Como sempre acontecia, invariavelmente por volta das quatro e meia e cinco da tarde a turma se reunia para separar os times para a “cerca”. Campeonato diário que era realizado no campinho da várzea.

As regras eram bem simples. Separavam-se aos garotos presentes em grupos de seis, claro, um no gol e cinco na linha, meninas não entravam, eram muito choronas, delicadas demais. Separados os times, normalmente em torno de quatro ou cinco equipes, no período de férias o número era bem maior. Dois entravam em campo, os demais esperavam encostados ou sentados no cercado que circundava o campinho, daí a origem do nome de “cerca” para a competição. O tempo de jogo durava dez minutos ou quando um dos times marcasse dois gols, ou seja, dez minutos ou dois gols, se desse empate decidia-se em pênaltis. Não tinha necessidade de árbitro desde que último voluntário, às carreiras, entrou esbaforido pela janela de sua casa, justificadamente, na opinião dos jogadores, perseguido pelos inconformados integrantes dos dois times com a incompetência do “juiz”.

E qual era a graça do jogo?

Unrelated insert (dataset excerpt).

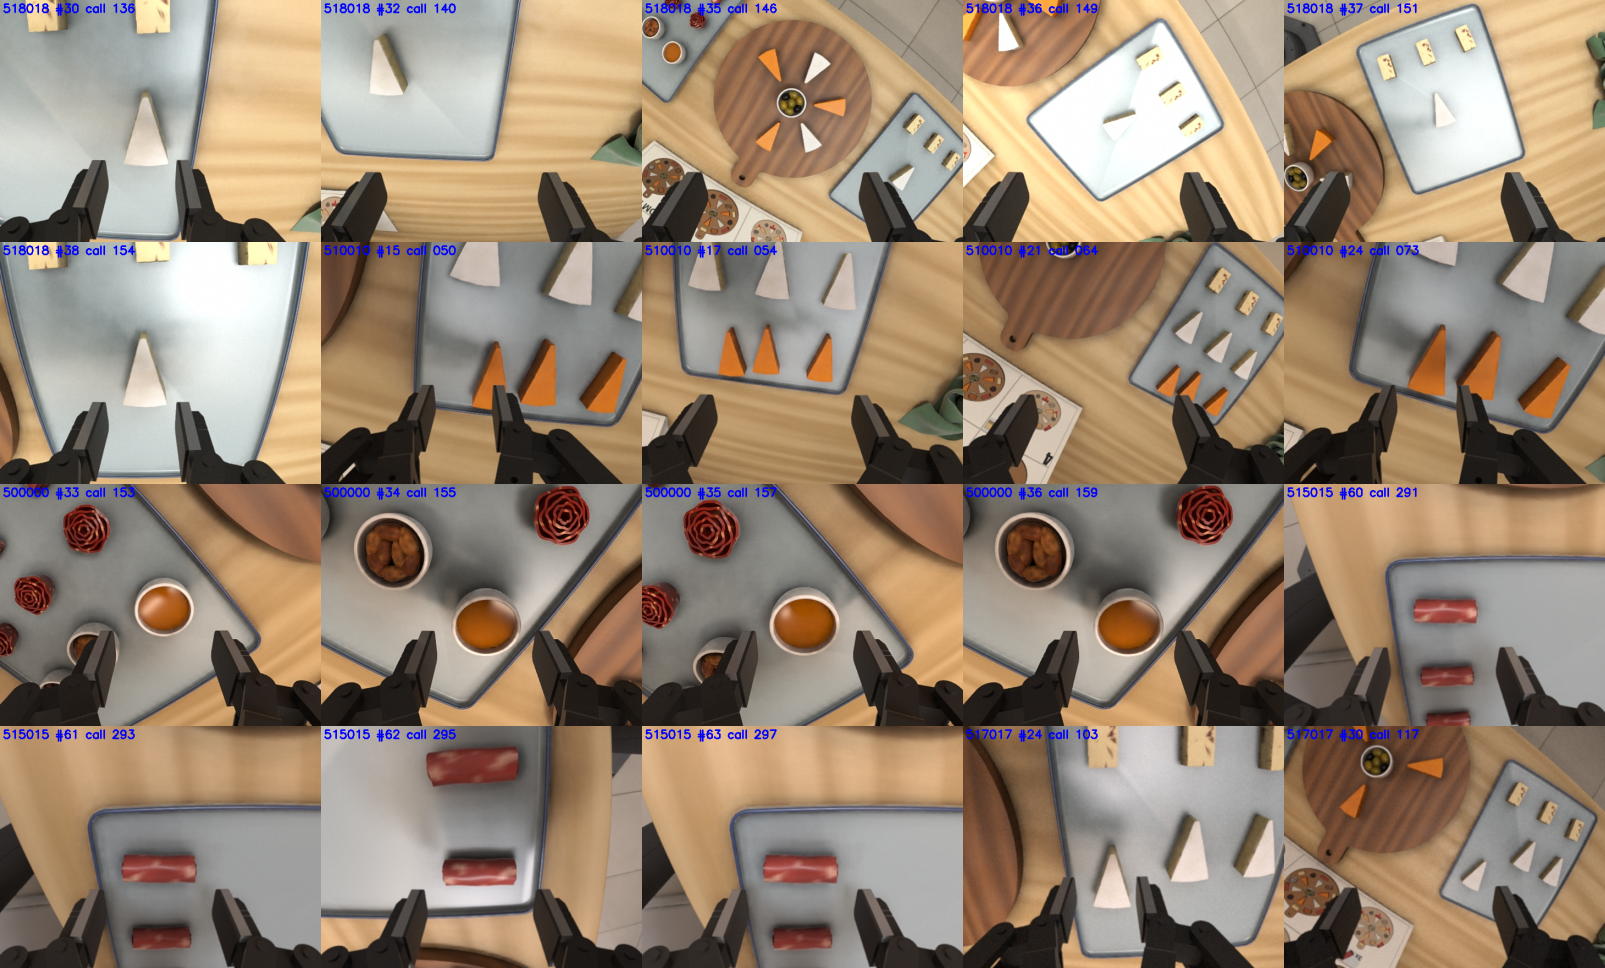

Ora, a graça consistia em “gozar” na cara dos garotos dos outros times derrotados e ainda poder merendar, comer quibes e tomar suco de tamarindo na birosca do turco Mamed por conta dos times perdedores.

Durante anos e anos da década de sessenta os garotos do bairro da Baixa da União da cidade de Porto Velho, capital do então Território Federal de Rondônia, divertiam-se nos finais de tardes, fosse inverno ou verão.

O garoto Tião era considerado o melhor goleiro do bairro. Moleque franzino, tez amorenada, cabelos crespos, gestos nervosos. Possuía a agilidade de um gato. Como todo garoto da sua faixa etária, o garoto Tião gostava de tomar banho nos igarapés, caçar preá, empinar papagaio, jogar pião, brincar de rouba bandeira e o que mais aparecesse. Mas o que Tião mais gostava era de jogar bola, ele simplesmente adorava. A sensação de defender um chute do atacante na cara do gol, defender um pênalti e ver a cara de decepção do adversário era indescritível. Tião também tinha um gosto especial pelas matinês das tardes de domingo no Cine Brasil. Gostava de assistir os filmes de capa e espada e de faroestes.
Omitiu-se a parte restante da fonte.